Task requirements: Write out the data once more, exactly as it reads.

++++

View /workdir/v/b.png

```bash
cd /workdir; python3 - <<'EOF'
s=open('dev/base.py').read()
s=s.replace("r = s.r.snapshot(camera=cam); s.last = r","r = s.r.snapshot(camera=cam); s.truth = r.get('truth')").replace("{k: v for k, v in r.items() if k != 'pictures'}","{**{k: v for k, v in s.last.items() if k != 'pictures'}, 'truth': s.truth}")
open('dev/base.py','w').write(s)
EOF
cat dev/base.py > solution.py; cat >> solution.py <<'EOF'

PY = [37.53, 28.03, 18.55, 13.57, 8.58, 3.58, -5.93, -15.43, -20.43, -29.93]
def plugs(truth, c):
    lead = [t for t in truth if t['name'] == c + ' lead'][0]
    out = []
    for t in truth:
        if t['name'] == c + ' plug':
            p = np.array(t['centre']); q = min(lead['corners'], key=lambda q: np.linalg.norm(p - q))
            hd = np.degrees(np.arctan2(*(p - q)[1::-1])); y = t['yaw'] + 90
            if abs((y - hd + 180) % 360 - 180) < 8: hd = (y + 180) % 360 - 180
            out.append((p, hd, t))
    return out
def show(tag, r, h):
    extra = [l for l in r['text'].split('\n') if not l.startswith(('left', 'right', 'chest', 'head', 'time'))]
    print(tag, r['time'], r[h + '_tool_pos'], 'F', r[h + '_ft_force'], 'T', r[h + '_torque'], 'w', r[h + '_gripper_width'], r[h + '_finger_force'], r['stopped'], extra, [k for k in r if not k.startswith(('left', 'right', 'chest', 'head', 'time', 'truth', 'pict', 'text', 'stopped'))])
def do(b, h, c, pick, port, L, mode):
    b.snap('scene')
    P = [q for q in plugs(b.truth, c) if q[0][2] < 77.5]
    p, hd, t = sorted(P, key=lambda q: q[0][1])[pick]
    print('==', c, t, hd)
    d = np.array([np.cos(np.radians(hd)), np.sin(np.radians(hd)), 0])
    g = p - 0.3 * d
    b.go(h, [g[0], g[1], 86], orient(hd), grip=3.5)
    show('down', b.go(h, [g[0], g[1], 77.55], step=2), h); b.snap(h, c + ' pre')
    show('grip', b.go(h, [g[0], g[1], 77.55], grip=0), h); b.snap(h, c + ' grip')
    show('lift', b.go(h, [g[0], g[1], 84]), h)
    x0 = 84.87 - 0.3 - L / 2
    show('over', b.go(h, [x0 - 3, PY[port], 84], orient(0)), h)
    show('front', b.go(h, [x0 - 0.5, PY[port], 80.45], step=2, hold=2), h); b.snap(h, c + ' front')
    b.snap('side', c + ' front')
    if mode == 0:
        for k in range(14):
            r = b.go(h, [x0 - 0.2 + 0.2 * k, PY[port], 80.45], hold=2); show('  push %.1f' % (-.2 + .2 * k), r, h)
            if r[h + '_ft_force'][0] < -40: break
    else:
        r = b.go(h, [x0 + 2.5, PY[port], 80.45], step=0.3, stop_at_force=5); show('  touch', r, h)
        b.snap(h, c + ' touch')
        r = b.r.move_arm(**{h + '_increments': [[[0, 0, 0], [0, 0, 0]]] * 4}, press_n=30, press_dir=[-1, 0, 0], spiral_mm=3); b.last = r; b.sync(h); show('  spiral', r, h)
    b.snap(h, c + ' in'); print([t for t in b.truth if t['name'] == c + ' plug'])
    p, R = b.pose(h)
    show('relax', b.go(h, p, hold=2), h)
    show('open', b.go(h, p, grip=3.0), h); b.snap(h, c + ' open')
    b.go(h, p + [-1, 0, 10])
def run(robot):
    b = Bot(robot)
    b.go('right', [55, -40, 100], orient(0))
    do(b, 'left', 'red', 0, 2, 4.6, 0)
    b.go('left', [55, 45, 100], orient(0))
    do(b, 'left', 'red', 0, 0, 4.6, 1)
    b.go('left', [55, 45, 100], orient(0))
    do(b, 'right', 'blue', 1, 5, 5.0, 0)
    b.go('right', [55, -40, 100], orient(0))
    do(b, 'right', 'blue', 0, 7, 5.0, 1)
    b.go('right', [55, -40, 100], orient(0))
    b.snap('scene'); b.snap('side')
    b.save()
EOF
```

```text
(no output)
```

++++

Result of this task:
View /workdir/v/b.png

```bash
cd /workdir; python3 - <<'EOF'
s=open('dev/base.py').read()
s=s.replace("r = s.r.snapshot(camera=cam); s.last = r","r = s.r.snapshot(camera=cam); s.truth = r.get('truth')").replace("{k: v for k, v in r.items() if k != 'pictures'}","{**{k: v for k, v in s.last.items() if k != 'pictures'}, 'truth': s.truth}")
open('dev/base.py','w').write(s)
EOF
cat dev/base.py > solution.py; cat >> solution.py <<'EOF'

PY = [37.53, 28.03, 18.55, 13.57, 8.58, 3.58, -5.93, -15.43, -20.43, -29.93]
def plugs(truth, c):
    lead = [t for t in truth if t['name'] == c + ' lead'][0]
    out = []
    for t in truth:
        if t['name'] == c + ' plug':
            p = np.array(t['centre']); q = min(lead['corners'], key=lambda q: np.linalg.norm(p - q))
            hd = np.degrees(np.arctan2(*(p - q)[1::-1])); y = t['yaw'] + 90
            if abs((y - hd + 180) % 360 - 180) < 8: hd = (y + 180) % 360 - 180
            out.append((p, hd, t))
    return out
def show(tag, r, h):
    extra = [l for l in r['text'].split('\n') if not l.startswith(('left', 'right', 'chest', 'head', 'time'))]
    print(tag, r['time'], r[h + '_tool_pos'], 'F', r[h + '_ft_force'], 'T', r[h + '_torque'], 'w', r[h + '_gripper_width'], r[h + '_finger_force'], r['stopped'], extra, [k for k in r if not k.startswith(('left', 'right', 'chest', 'head', 'time', 'truth', 'pict', 'text', 'stopped'))])
def do(b, h, c, pick, port, L, mode):
    b.snap('scene')
    P = [q for q in plugs(b.truth, c) if q[0][2] < 77.5]
    p, hd, t = sorted(P, key=lambda q: q[0][1])[pick]
    print('==', c, t, hd)
    d = np.array([np.cos(np.radians(hd)), np.sin(np.radians(hd)), 0])
    g = p - 0.3 * d
    b.go(h, [g[0], g[1], 86], orient(hd), grip=3.5)
    show('down', b.go(h, [g[0], g[1], 77.55], step=2), h); b.snap(h, c + ' pre')
    show('grip', b.go(h, [g[0], g[1], 77.55], grip=0), h); b.snap(h, c + ' grip')
    show('lift', b.go(h, [g[0], g[1], 84]), h)
    x0 = 84.87 - 0.3 - L / 2
    show('over', b.go(h, [x0 - 3, PY[port], 84], orient(0)), h)
    show('front', b.go(h, [x0 - 0.5, PY[port], 80.45], step=2, hold=2), h); b.snap(h, c + ' front')
    b.snap('side', c + ' front')
    if mode == 0:
        for k in range(14):
            r = b.go(h, [x0 - 0.2 + 0.2 * k, PY[port], 80.45], hold=2); show('  push %.1f' % (-.2 + .2 * k), r, h)
            if r[h + '_ft_force'][0] < -40: break
    else:
        r = b.go(h, [x0 + 2.5, PY[port], 80.45], step=0.3, stop_at_force=5); show('  touch', r, h)
        b.snap(h, c + ' touch')
        r = b.r.move_arm(**{h + '_increments': [[[0, 0, 0], [0, 0, 0]]] * 4}, press_n=30, press_dir=[-1, 0, 0], spiral_mm=3); b.last = r; b.sync(h); show('  spiral', r, h)
    b.snap(h, c + ' in'); print([t for t in b.truth if t['name'] == c + ' plug'])
    p, R = b.pose(h)
    show('relax', b.go(h, p, hold=2), h)
    show('open', b.go(h, p, grip=3.0), h); b.snap(h, c + ' open')
    b.go(h, p + [-1, 0, 10])
def run(robot):
    b = Bot(robot)
    b.go('right', [55, -40, 100], orient(0))
    do(b, 'left', 'red', 0, 2, 4.6, 0)
    b.go('left', [55, 45, 100], orient(0))
    do(b, 'left', 'red', 0, 0, 4.6, 1)
    b.go('left', [55, 45, 100], orient(0))
    do(b, 'right', 'blue', 1, 5, 5.0, 0)
    b.go('right', [55, -40, 100], orient(0))
    do(b, 'right', 'blue', 0, 7, 5.0, 1)
    b.go('right', [55, -40, 100], orient(0))
    b.snap('scene'); b.snap('side')
    b.save()
EOF
```

```text
(no output)
```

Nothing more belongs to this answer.